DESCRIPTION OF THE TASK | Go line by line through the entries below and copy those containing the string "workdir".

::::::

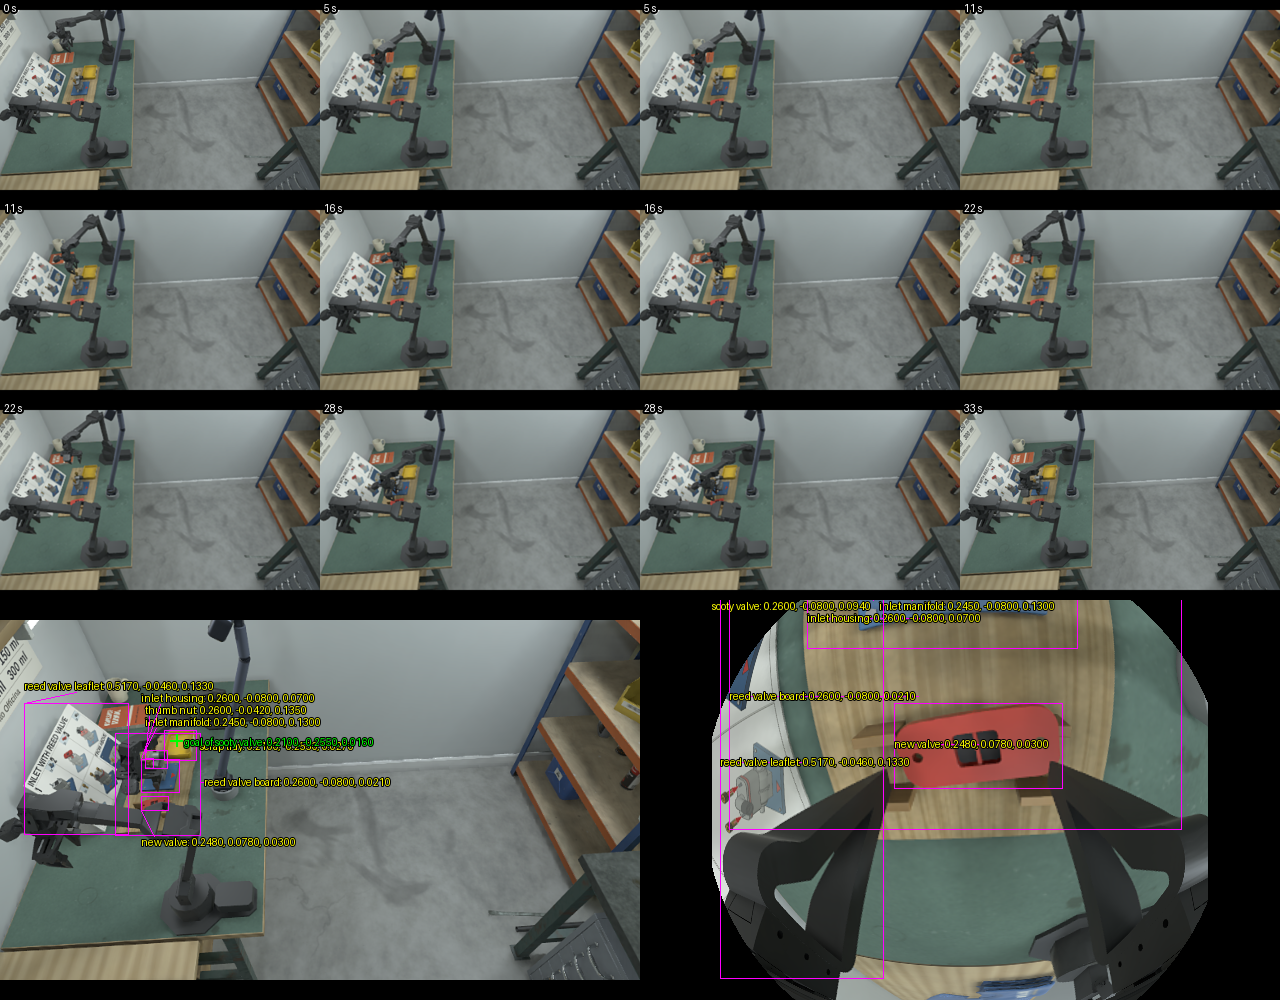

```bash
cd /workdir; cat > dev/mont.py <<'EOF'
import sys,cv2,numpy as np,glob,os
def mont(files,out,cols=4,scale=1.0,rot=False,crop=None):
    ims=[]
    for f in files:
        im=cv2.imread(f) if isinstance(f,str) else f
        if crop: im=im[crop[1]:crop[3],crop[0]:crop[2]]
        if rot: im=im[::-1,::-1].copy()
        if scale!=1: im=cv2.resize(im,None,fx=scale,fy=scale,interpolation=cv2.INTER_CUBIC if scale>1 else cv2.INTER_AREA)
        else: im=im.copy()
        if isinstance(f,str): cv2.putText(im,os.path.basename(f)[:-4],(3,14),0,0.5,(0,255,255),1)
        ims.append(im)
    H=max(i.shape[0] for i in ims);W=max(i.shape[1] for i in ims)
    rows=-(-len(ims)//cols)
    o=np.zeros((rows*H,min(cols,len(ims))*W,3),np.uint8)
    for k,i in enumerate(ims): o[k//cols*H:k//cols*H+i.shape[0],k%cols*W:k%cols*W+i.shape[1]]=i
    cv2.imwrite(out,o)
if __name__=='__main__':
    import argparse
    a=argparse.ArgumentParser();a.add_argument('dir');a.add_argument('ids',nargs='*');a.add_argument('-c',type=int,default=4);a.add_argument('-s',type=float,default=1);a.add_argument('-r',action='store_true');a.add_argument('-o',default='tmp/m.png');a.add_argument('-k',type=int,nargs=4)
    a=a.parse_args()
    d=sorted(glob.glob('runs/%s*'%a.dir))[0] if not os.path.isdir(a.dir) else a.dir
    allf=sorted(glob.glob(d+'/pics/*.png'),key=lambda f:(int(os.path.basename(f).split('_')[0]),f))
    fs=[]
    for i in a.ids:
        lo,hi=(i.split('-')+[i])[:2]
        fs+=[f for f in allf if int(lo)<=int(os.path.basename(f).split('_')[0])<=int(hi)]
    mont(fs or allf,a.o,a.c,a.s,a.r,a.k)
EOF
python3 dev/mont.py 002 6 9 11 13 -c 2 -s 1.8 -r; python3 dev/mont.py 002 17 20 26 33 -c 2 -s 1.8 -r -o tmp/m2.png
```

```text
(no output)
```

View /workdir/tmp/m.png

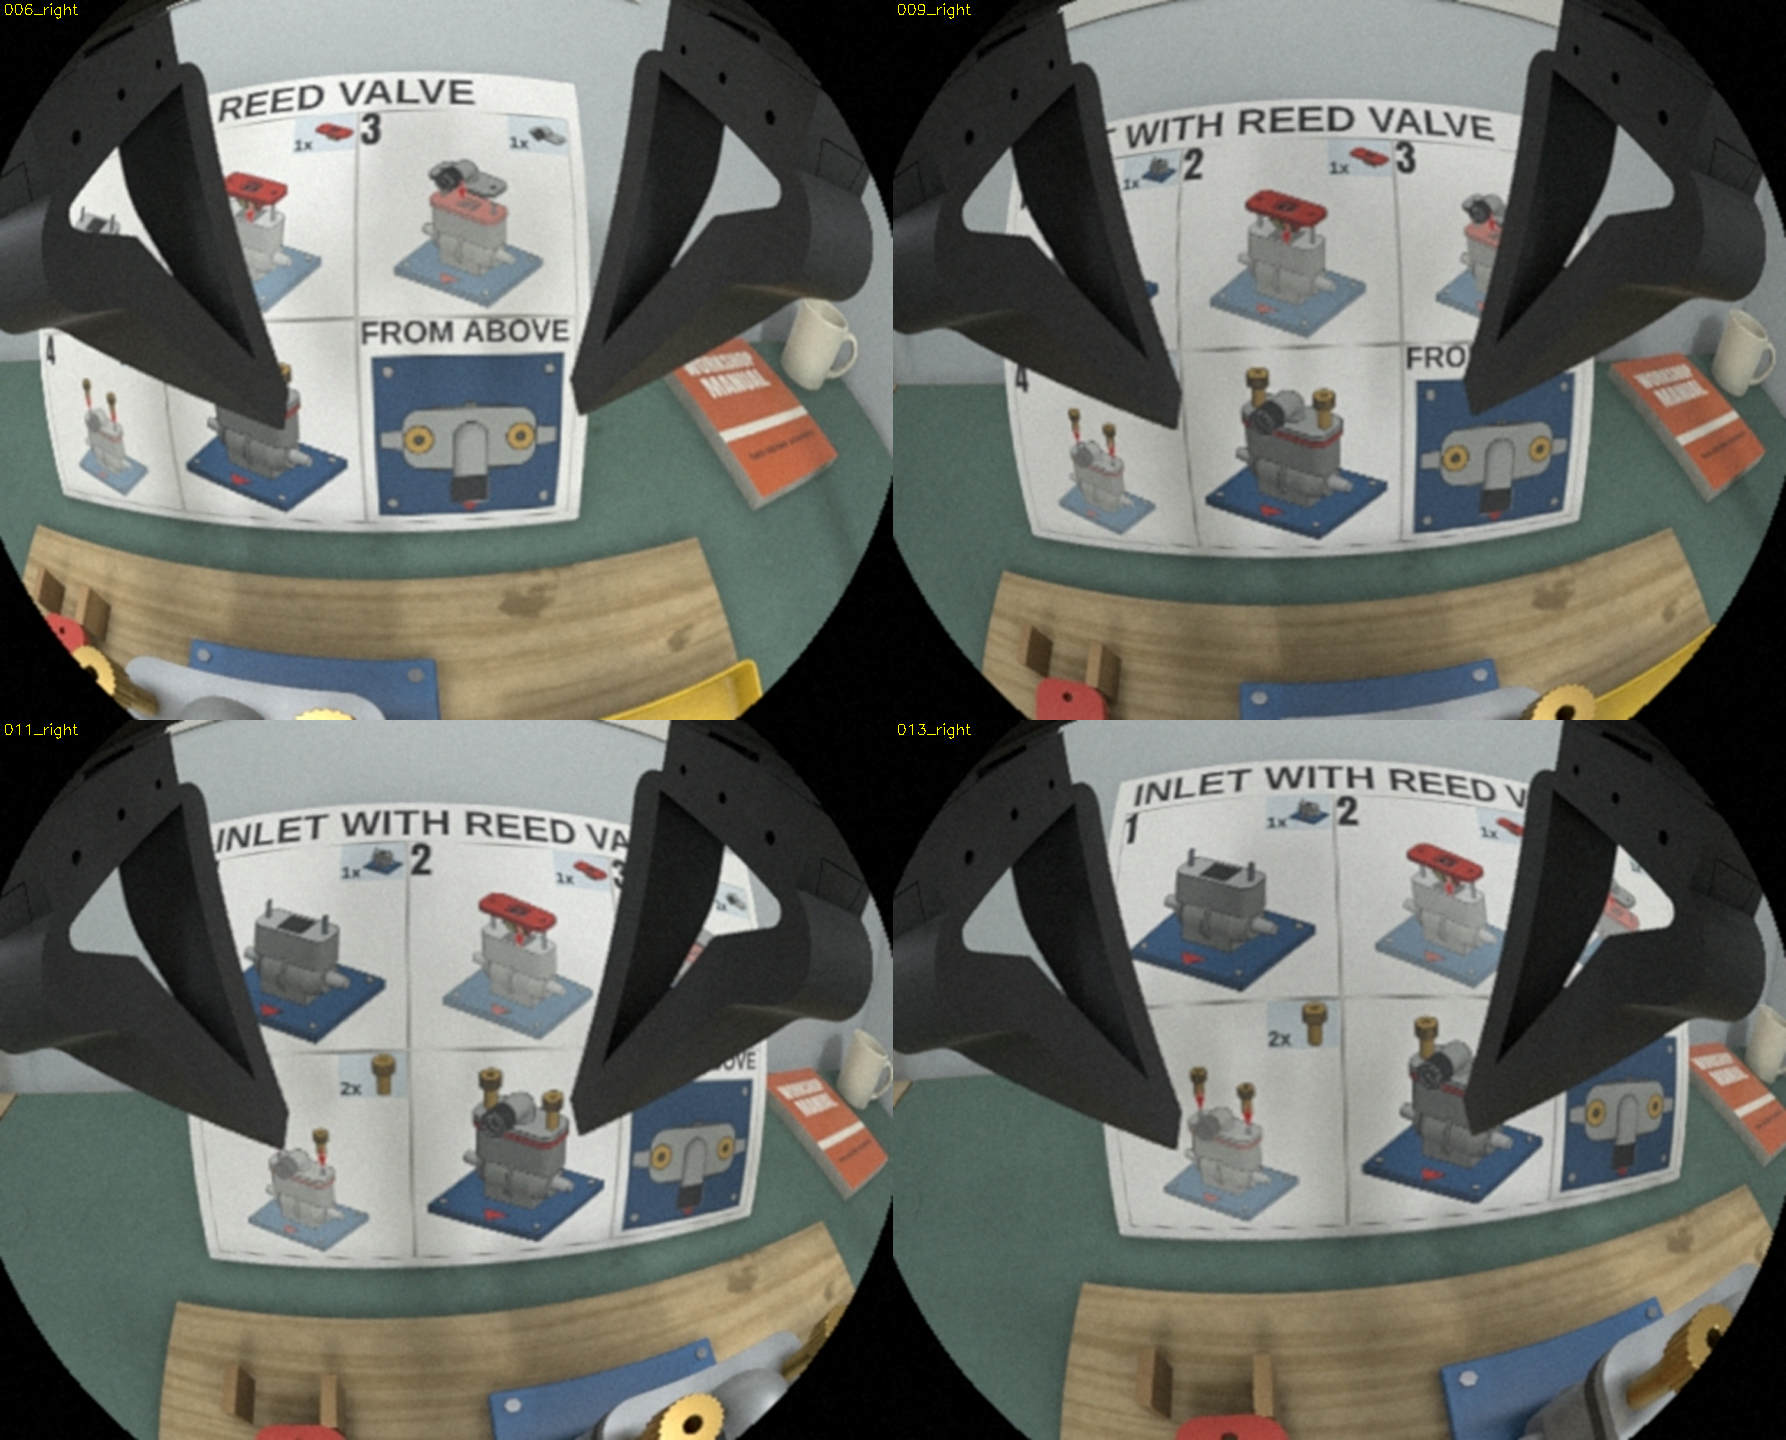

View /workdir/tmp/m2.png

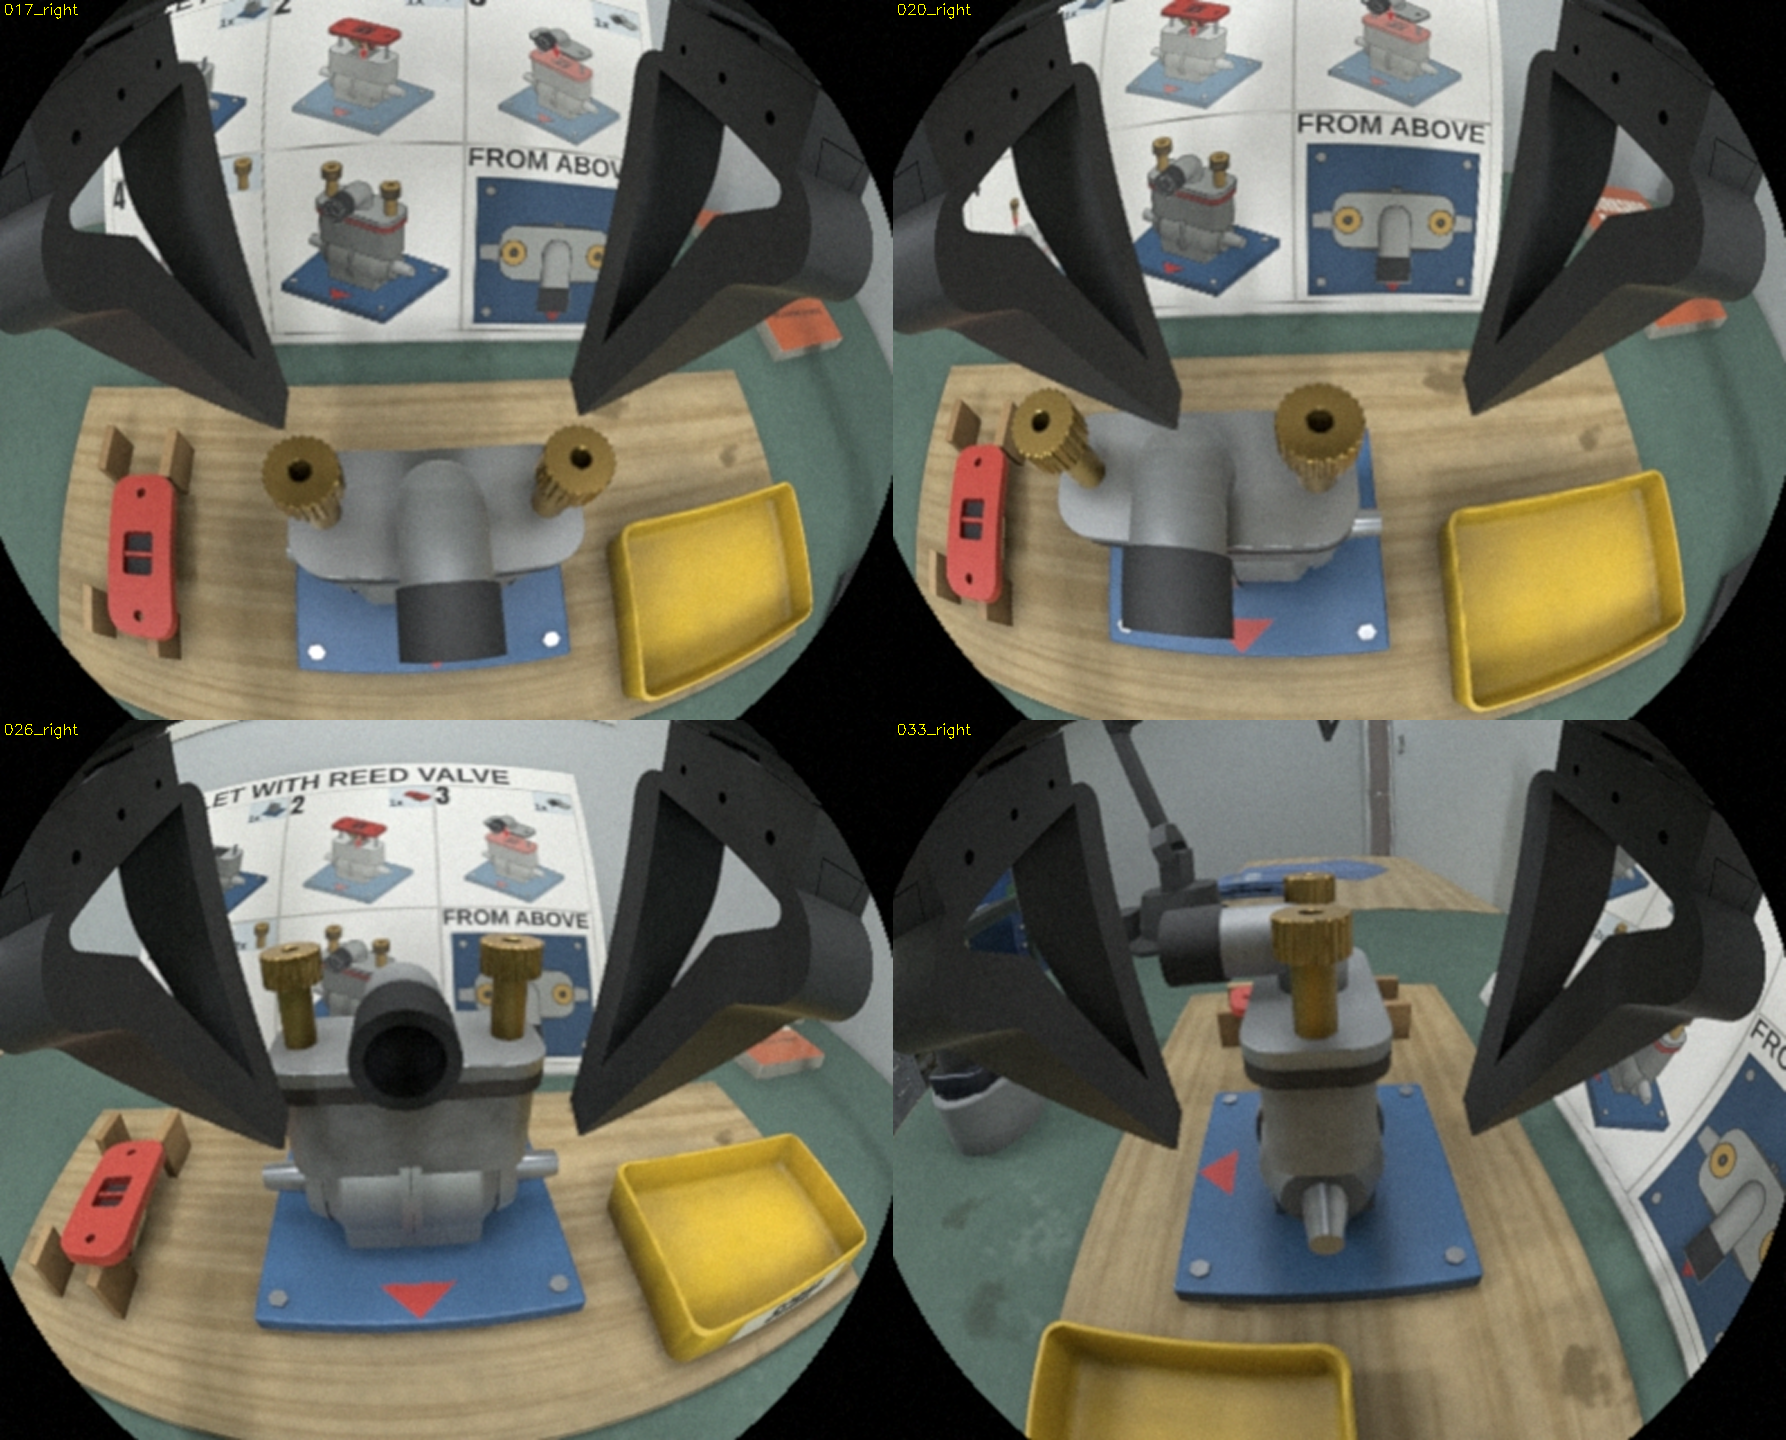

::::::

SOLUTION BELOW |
cd /workdir; cat > dev/mont.py <<'EOF'
View /workdir/tmp/m.png
View /workdir/tmp/m2.png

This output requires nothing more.